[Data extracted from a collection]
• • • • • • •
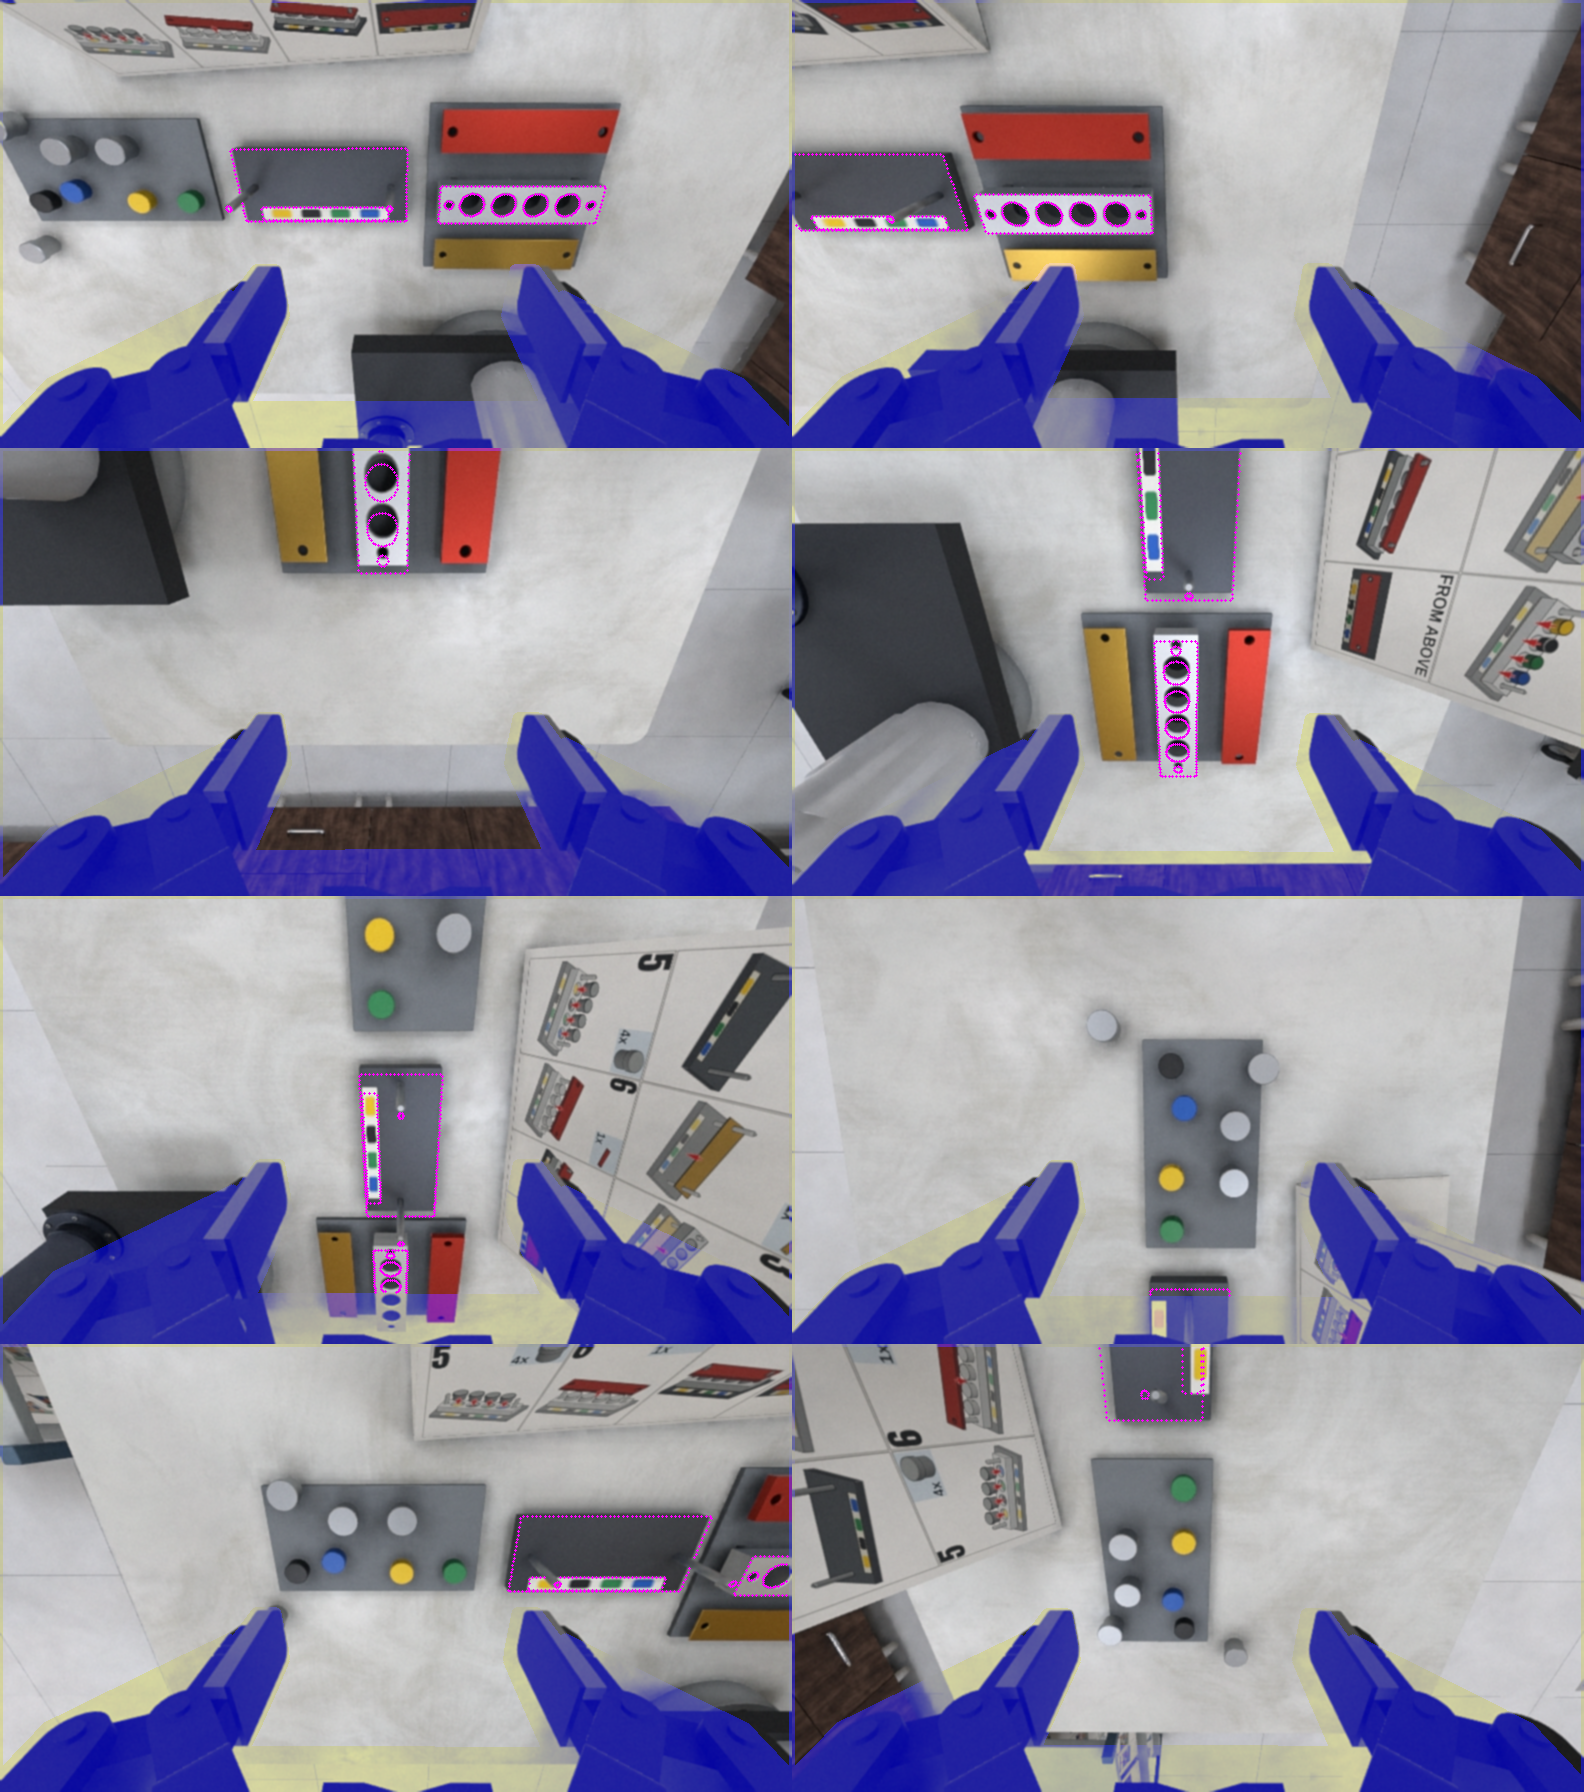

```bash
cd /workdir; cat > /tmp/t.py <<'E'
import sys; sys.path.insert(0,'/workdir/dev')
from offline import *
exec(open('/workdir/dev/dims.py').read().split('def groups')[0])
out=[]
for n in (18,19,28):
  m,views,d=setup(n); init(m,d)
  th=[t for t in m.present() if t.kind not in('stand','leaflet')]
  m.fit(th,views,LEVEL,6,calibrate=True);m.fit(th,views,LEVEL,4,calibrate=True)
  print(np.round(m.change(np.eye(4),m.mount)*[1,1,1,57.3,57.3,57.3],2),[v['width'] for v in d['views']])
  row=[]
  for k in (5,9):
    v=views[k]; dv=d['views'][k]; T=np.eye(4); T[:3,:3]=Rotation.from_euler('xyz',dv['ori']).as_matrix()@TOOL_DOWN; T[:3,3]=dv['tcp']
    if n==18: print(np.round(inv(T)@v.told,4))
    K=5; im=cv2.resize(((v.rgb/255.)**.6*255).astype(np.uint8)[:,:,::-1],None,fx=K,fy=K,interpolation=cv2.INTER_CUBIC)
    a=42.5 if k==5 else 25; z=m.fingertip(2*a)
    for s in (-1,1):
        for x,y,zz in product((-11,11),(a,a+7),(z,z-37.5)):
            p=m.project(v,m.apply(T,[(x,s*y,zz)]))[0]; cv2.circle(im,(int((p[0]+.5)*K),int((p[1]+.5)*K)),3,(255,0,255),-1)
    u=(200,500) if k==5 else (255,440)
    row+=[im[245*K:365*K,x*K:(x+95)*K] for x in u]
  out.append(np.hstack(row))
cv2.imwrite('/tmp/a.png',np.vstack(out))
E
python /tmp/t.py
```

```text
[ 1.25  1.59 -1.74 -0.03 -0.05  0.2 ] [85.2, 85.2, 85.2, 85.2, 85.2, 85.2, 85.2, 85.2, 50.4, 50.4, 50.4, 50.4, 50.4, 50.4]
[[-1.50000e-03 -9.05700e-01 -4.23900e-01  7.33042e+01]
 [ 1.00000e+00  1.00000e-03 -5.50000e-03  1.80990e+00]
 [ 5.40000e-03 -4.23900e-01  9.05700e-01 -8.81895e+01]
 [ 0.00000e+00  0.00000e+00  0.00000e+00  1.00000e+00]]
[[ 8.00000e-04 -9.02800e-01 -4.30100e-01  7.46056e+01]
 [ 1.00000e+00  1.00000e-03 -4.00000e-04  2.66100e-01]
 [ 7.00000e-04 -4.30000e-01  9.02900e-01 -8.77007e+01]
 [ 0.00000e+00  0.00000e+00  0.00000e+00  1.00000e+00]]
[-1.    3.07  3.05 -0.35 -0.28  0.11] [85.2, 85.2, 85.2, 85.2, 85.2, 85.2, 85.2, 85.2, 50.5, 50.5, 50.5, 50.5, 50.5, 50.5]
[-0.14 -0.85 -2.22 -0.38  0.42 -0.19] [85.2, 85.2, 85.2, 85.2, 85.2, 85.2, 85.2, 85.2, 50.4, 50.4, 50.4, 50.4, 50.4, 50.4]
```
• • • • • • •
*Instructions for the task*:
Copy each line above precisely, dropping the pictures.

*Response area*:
```bash
cd /workdir; cat > /tmp/t.py <<'E'
import sys; sys.path.insert(0,'/workdir/dev')
from offline import *
exec(open('/workdir/dev/dims.py').read().split('def groups')[0])
out=[]
for n in (18,19,28):
  m,views,d=setup(n); init(m,d)
  th=[t for t in m.present() if t.kind not in('stand','leaflet')]
  m.fit(th,views,LEVEL,6,calibrate=True);m.fit(th,views,LEVEL,4,calibrate=True)
  print(np.round(m.change(np.eye(4),m.mount)*[1,1,1,57.3,57.3,57.3],2),[v['width'] for v in d['views']])
  row=[]
  for k in (5,9):
    v=views[k]; dv=d['views'][k]; T=np.eye(4); T[:3,:3]=Rotation.from_euler('xyz',dv['ori']).as_matrix()@TOOL_DOWN; T[:3,3]=dv['tcp']
    if n==18: print(np.round(inv(T)@v.told,4))
    K=5; im=cv2.resize(((v.rgb/255.)**.6*255).astype(np.uint8)[:,:,::-1],None,fx=K,fy=K,interpolation=cv2.INTER_CUBIC)
    a=42.5 if k==5 else 25; z=m.fingertip(2*a)
    for s in (-1,1):
        for x,y,zz in product((-11,11),(a,a+7),(z,z-37.5)):
            p=m.project(v,m.apply(T,[(x,s*y,zz)]))[0]; cv2.circle(im,(int((p[0]+.5)*K),int((p[1]+.5)*K)),3,(255,0,255),-1)
    u=(200,500) if k==5 else (255,440)
    row+=[im[245*K:365*K,x*K:(x+95)*K] for x in u]
  out.append(np.hstack(row))
cv2.imwrite('/tmp/a.png',np.vstack(out))
E
python /tmp/t.py
```

```text
[ 1.25  1.59 -1.74 -0.03 -0.05  0.2 ] [85.2, 85.2, 85.2, 85.2, 85.2, 85.2, 85.2, 85.2, 50.4, 50.4, 50.4, 50.4, 50.4, 50.4]
[[-1.50000e-03 -9.05700e-01 -4.23900e-01  7.33042e+01]
 [ 1.00000e+00  1.00000e-03 -5.50000e-03  1.80990e+00]
 [ 5.40000e-03 -4.23900e-01  9.05700e-01 -8.81895e+01]
 [ 0.00000e+00  0.00000e+00  0.00000e+00  1.00000e+00]]
[[ 8.00000e-04 -9.02800e-01 -4.30100e-01  7.46056e+01]
 [ 1.00000e+00  1.00000e-03 -4.00000e-04  2.66100e-01]
 [ 7.00000e-04 -4.30000e-01  9.02900e-01 -8.77007e+01]
 [ 0.00000e+00  0.00000e+00  0.00000e+00  1.00000e+00]]
[-1.    3.07  3.05 -0.35 -0.28  0.11] [85.2, 85.2, 85.2, 85.2, 85.2, 85.2, 85.2, 85.2, 50.5, 50.5, 50.5, 50.5, 50.5, 50.5]
[-0.14 -0.85 -2.22 -0.38  0.42 -0.19] [85.2, 85.2, 85.2, 85.2, 85.2, 85.2, 85.2, 85.2, 50.4, 50.4, 50.4, 50.4, 50.4, 50.4]
```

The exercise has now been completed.